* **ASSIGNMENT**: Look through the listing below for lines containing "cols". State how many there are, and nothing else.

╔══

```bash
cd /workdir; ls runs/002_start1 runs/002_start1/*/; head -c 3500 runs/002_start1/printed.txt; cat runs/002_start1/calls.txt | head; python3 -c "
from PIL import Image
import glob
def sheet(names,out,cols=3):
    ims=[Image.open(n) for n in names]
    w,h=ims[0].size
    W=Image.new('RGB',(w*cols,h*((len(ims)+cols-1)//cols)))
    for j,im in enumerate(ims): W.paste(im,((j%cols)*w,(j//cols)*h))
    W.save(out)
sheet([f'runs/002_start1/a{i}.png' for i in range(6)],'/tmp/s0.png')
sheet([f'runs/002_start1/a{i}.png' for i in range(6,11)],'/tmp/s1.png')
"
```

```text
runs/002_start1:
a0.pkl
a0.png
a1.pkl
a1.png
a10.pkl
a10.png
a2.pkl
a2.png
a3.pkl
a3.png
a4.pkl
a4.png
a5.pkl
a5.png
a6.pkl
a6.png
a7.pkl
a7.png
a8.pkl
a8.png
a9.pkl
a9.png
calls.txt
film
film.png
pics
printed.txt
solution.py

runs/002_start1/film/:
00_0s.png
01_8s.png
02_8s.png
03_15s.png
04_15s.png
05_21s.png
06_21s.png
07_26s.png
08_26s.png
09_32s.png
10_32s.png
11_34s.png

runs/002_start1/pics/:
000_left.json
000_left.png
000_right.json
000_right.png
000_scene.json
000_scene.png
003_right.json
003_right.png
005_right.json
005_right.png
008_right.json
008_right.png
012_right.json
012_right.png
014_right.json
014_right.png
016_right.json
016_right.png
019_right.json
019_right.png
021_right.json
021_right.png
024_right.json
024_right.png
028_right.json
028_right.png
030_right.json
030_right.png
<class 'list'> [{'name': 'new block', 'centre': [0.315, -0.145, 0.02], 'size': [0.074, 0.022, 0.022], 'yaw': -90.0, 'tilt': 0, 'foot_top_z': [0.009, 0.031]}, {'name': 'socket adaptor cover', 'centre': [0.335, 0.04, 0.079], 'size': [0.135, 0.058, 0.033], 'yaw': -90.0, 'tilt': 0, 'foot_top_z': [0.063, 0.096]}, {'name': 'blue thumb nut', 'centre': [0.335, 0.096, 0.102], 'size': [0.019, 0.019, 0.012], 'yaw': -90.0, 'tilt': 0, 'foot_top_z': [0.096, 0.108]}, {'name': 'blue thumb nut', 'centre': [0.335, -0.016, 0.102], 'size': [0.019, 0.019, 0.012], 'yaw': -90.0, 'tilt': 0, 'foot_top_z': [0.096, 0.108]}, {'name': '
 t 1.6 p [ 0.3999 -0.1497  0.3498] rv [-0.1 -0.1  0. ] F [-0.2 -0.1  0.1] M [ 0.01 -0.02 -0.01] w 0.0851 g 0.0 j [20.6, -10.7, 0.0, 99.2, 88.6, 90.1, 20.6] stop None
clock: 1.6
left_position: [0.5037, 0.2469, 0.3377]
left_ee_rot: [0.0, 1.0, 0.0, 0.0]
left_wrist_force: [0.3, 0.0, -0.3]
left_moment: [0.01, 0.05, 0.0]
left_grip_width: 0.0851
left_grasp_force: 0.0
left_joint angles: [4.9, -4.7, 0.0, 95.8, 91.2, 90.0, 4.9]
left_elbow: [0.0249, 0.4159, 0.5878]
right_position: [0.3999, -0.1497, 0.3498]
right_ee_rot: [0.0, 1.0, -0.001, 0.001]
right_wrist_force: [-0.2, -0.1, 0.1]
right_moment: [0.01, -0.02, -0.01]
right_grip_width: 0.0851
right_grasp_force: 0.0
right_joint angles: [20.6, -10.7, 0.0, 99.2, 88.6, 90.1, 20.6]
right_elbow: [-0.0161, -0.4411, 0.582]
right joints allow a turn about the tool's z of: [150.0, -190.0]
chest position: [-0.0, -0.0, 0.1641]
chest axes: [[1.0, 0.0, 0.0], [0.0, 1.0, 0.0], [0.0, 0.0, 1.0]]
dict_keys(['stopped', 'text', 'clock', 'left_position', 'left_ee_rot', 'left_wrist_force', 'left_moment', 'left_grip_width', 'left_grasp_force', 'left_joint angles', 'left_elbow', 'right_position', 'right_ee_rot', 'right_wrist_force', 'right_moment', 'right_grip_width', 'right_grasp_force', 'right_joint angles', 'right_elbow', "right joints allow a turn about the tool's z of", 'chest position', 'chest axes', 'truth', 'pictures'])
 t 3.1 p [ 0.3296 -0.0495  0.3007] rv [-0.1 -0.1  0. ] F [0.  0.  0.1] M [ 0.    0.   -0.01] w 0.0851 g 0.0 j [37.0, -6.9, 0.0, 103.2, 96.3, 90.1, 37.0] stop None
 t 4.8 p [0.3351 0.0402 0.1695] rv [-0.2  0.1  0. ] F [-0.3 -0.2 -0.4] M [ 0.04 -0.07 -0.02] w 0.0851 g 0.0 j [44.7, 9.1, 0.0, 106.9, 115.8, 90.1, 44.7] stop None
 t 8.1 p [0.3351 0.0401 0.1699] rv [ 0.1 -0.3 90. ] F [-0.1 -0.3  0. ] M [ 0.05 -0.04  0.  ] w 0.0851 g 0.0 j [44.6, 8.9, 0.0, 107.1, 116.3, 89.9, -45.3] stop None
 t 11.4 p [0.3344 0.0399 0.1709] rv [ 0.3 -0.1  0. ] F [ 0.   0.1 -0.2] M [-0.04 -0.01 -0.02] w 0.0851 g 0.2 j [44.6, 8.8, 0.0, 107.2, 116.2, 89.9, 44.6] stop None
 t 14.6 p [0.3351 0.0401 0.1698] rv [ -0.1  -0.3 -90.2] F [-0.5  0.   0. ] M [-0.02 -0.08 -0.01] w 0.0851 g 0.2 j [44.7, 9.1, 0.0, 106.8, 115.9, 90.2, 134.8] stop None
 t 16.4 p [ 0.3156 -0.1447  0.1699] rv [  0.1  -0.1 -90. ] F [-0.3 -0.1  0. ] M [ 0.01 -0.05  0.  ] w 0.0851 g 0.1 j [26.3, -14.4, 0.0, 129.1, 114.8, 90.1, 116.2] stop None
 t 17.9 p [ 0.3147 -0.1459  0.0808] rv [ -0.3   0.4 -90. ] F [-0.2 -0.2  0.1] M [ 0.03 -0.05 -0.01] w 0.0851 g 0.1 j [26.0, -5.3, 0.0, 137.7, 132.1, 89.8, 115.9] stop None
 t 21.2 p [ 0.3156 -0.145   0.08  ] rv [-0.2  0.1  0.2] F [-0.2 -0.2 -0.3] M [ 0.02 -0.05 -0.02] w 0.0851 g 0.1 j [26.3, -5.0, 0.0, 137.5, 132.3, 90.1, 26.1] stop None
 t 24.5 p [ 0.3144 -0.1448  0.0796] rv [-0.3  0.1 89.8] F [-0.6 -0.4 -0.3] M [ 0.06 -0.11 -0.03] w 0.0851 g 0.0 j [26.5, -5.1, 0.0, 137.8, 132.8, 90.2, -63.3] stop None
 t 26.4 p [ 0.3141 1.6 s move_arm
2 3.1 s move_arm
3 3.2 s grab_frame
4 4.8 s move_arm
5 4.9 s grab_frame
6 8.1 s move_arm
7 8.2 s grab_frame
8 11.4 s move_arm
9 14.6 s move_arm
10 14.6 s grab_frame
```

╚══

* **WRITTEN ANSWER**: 3